Eine neue Chrissie Hynde

Es ist nur: Irgendwas fehlt dem Trio. Vig steht anfangs noch am Mikro, doch er und seine Kumpels merken bald, dass ihrer Band eine starke feminine Präsenz fehlt. Sie wollen eine Frontsängerin. Aber nicht irgendeine. Sie wollen die Frontsängerin schlechthin, eine vom Kaliber Chrissie Hynde oder Patti Smith. Die finden sie nicht in Wisconsin und auch nicht im Rest der USA. Sondern ausgerechnet im regnerischen und windigen Schottland. Dort gibt es eine Frau, die nur dann glücklich scheint, wenn es regnet: Shirley Manson.

Die befindet sich damals ebenfalls mitten in einer neuen Karrierephase mit ihrer neuen Band Angelfish, die aus ihrer früheren Formation Goodbye Mr. Mackenzie hervorgegangen ist. Anfang 1994 beginnt sich gerade Begeisterung für die Gruppe zu entfachen, als das Video zu Suffocate Me urplötzlich von MTV rauf und runter gespielt wird. So bekommt es eines Abends auch Steve Marker zu sehen. Er sieht und hört Shirley Manson – und weiß sofort, dass sie die neue Sängerin von Garbage werden muss.

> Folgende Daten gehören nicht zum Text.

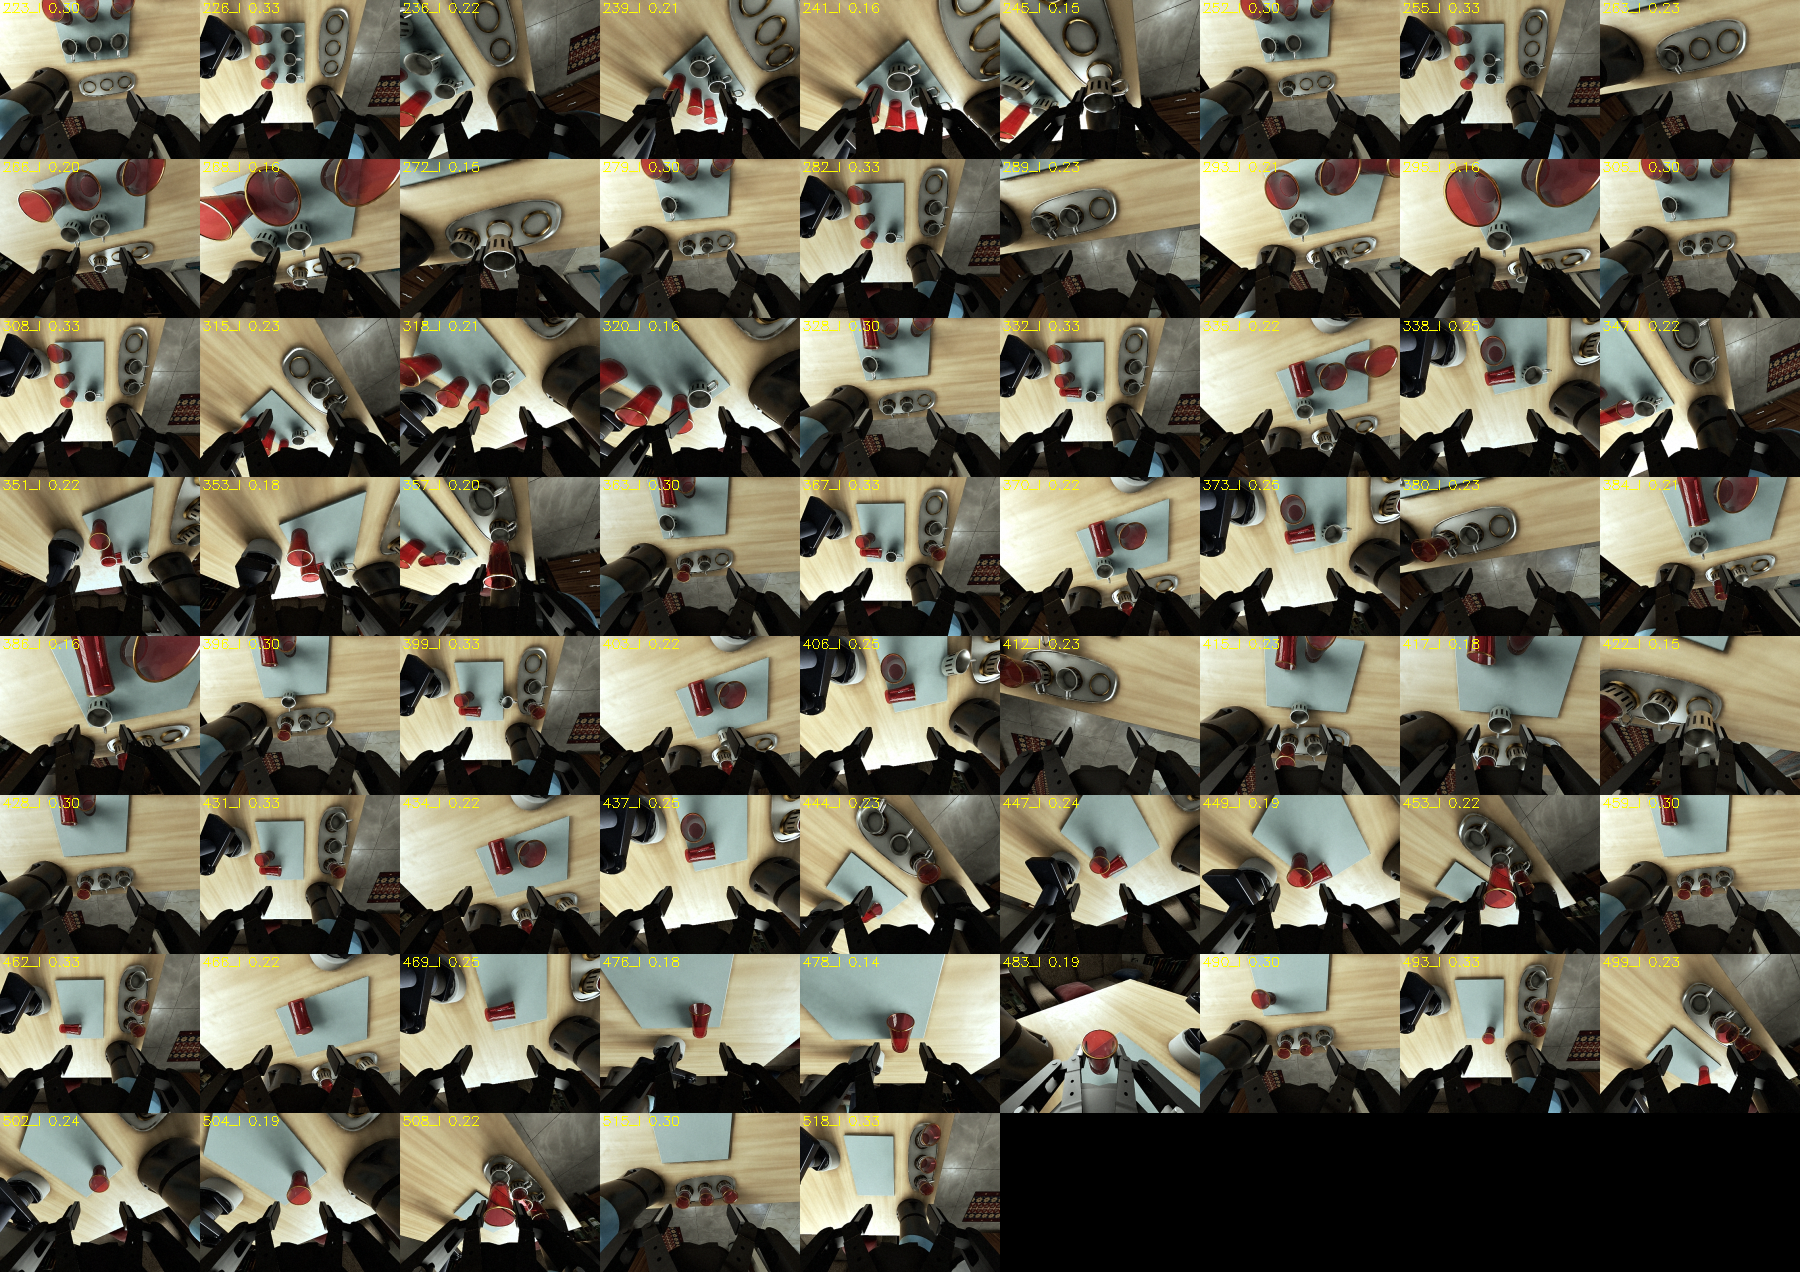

Am 8. April 1994 treffen sich Manson Erikson, Marker und Vig zum ersten Mal in London. Am selben Tag erfährt Vig vom Selbstmord Kurt Cobains. Schicksal? So oder so bleiben sie in Kontakt, bis Manson in den USA tourt und dann zu einer Audition in Vigs Studio nach Madison kommt. Zwar verpatzt Shirley Manson dieses erste Vorsingen und bezeichnet es später als „Katastrophe“, aber sie und die Band klicken sofort und haben musikalisch identische Vorstellungen.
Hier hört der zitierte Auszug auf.